The Way Google’s DeepMind System is Revolutionizing Tropical Cyclone Forecasting with Speed

When Tropical Storm Melissa swirled south of Haiti, weather expert Philippe Papin had confidence it was about to grow into a monster hurricane.

Serving as lead forecaster on duty, he forecasted that in a single day the storm would become a category 4 hurricane and begin a turn in the direction of the coast of Jamaica. No forecaster had previously made such a bold prediction for quick intensification.

But, Papin possessed a secret advantage: artificial intelligence in the form of the tech giant’s new DeepMind cyclone prediction system – released for the initial occasion in June. True to the forecast, Melissa did become a storm of astonishing strength that tore through Jamaica.

Growing Dependence on Artificial Intelligence Predictions

Meteorologists are increasingly leaning hard on Google DeepMind. During 25 October, Papin clarified in his official briefing that the AI tool was a primary reason for his confidence: “Approximately 40/50 Google DeepMind simulation runs indicate Melissa reaching a most intense hurricane. While I am not ready to predict that intensity at this time due to path variability, that is still plausible.

“It appears likely that a phase of quick strengthening will occur as the storm drifts over exceptionally hot sea temperatures which represent the highest marine thermal energy in the whole Atlantic basin.”

Surpassing Traditional Systems

The AI model is the pioneer artificial intelligence system focused on tropical cyclones, and now the first to outperform standard meteorological experts at their specialty. Through all tropical systems so far this year, Google’s model is top-performing – surpassing human forecasters on track predictions.

Melissa ultimately struck in Jamaica at maximum intensity, one of the strongest landfalls recorded in nearly two centuries of data collection across the region. Papin’s bold forecast probably provided people in Jamaica extra time to prepare for the catastrophe, possibly saving people and assets.

How The System Works

Google’s model works by identifying trends that traditional time-intensive physics-based prediction systems may miss.

“They do it far faster than their physics-based cousins, and the computing power is less expensive and demanding,” said Michael Lowry, a former forecaster.

“This season’s events has proven in short order is that the recent AI weather models are competitive with and, in some cases, more accurate than the slower physics-based weather models we’ve relied upon,” he added.

Clarifying Machine Learning

It’s important to note, the system is an example of machine learning – a technique that has been used in research fields like meteorology for a long time – and is not creative artificial intelligence like ChatGPT.

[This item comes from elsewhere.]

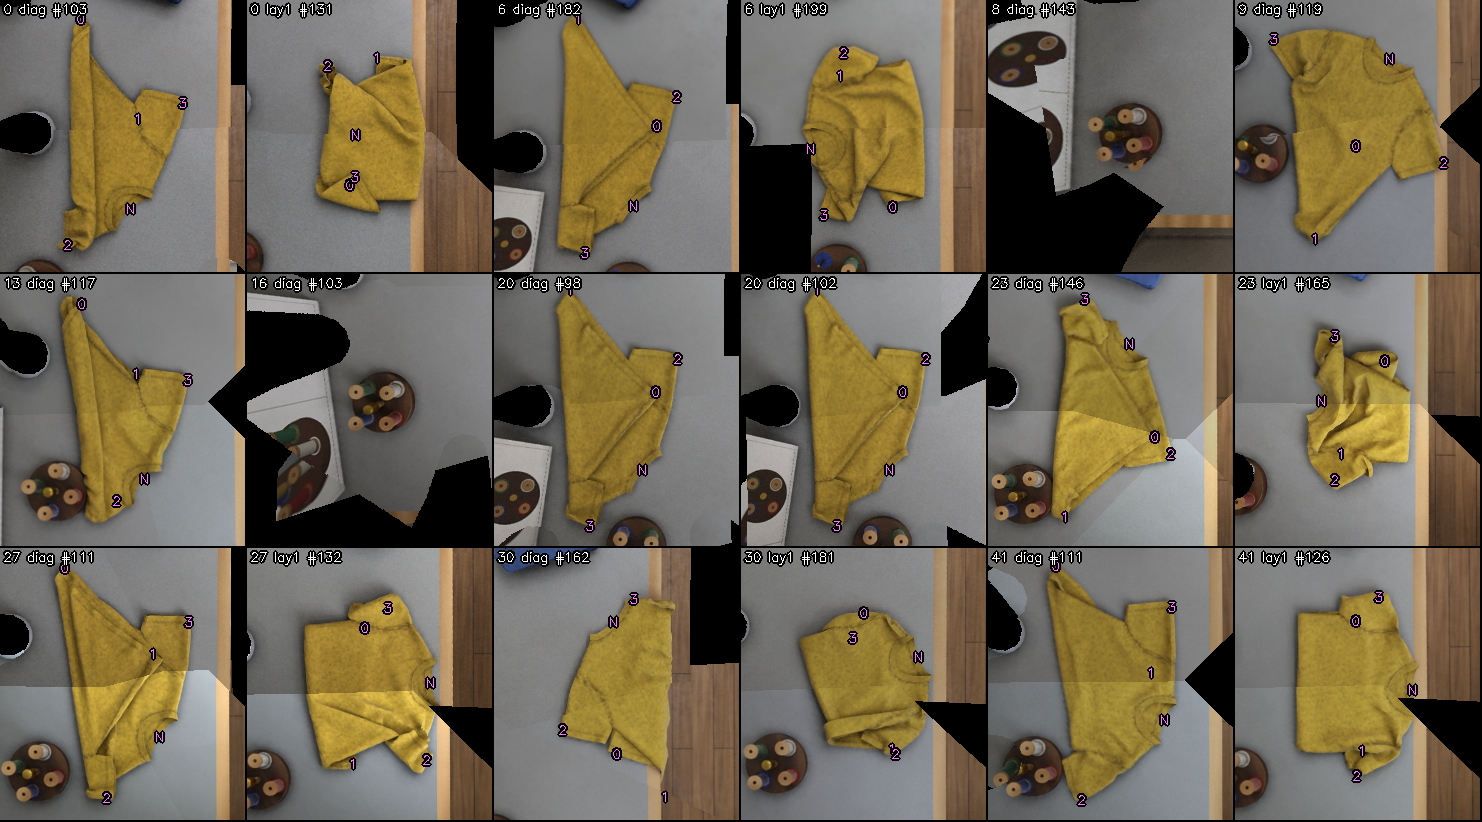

AI training takes mounds of data and extracts trends from them in a manner that its model only requires minutes to come up with an answer, and can do so on a desktop computer – in strong contrast to the flagship models that authorities have utilized for decades that can take hours to run and require the largest high-performance systems in the world.

Professional Responses and Future Advances

Nevertheless, the reality that Google’s model could outperform earlier top-tier traditional systems so quickly is truly remarkable to meteorologists who have dedicated their lives trying to forecast the world’s strongest storms.

“I’m impressed,” said James Franklin, a former expert. “The sample is sufficient that it’s pretty clear this is not a case of beginner’s luck.”

Franklin said that while the AI is outperforming all competing systems on forecasting the trajectory of storms worldwide this year, similar to other systems it occasionally gets high-end intensity forecasts wrong. It had difficulty with another storm earlier this year, as it was also undergoing quick strengthening to maximum intensity above the Caribbean.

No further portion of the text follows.